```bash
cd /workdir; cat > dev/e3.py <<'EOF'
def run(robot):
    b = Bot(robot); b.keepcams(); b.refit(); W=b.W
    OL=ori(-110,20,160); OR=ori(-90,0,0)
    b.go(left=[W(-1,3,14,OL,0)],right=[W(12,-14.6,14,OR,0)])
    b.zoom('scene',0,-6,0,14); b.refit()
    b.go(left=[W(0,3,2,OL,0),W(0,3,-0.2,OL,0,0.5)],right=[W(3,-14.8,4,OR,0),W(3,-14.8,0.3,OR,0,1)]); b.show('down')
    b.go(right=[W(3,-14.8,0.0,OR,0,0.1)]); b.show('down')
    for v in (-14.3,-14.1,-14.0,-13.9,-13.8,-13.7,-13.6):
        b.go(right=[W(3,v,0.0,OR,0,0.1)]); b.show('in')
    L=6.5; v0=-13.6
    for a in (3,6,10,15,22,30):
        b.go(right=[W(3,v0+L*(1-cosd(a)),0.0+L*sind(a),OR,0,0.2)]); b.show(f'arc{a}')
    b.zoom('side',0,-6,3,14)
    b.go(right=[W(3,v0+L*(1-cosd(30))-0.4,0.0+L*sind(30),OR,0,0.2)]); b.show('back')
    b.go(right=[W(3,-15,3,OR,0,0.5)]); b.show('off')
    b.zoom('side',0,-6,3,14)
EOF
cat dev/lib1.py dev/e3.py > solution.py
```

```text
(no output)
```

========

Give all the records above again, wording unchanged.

```bash
cd /workdir; cat > dev/e3.py <<'EOF'
def run(robot):
    b = Bot(robot); b.keepcams(); b.refit(); W=b.W
    OL=ori(-110,20,160); OR=ori(-90,0,0)
    b.go(left=[W(-1,3,14,OL,0)],right=[W(12,-14.6,14,OR,0)])
    b.zoom('scene',0,-6,0,14); b.refit()
    b.go(left=[W(0,3,2,OL,0),W(0,3,-0.2,OL,0,0.5)],right=[W(3,-14.8,4,OR,0),W(3,-14.8,0.3,OR,0,1)]); b.show('down')
    b.go(right=[W(3,-14.8,0.0,OR,0,0.1)]); b.show('down')
    for v in (-14.3,-14.1,-14.0,-13.9,-13.8,-13.7,-13.6):
        b.go(right=[W(3,v,0.0,OR,0,0.1)]); b.show('in')
    L=6.5; v0=-13.6
    for a in (3,6,10,15,22,30):
        b.go(right=[W(3,v0+L*(1-cosd(a)),0.0+L*sind(a),OR,0,0.2)]); b.show(f'arc{a}')
    b.zoom('side',0,-6,3,14)
    b.go(right=[W(3,v0+L*(1-cosd(30))-0.4,0.0+L*sind(30),OR,0,0.2)]); b.show('back')
    b.go(right=[W(3,-15,3,OR,0,0.5)]); b.show('off')
    b.zoom('side',0,-6,3,14)
EOF
cat dev/lib1.py dev/e3.py > solution.py
```

```text
(no output)
```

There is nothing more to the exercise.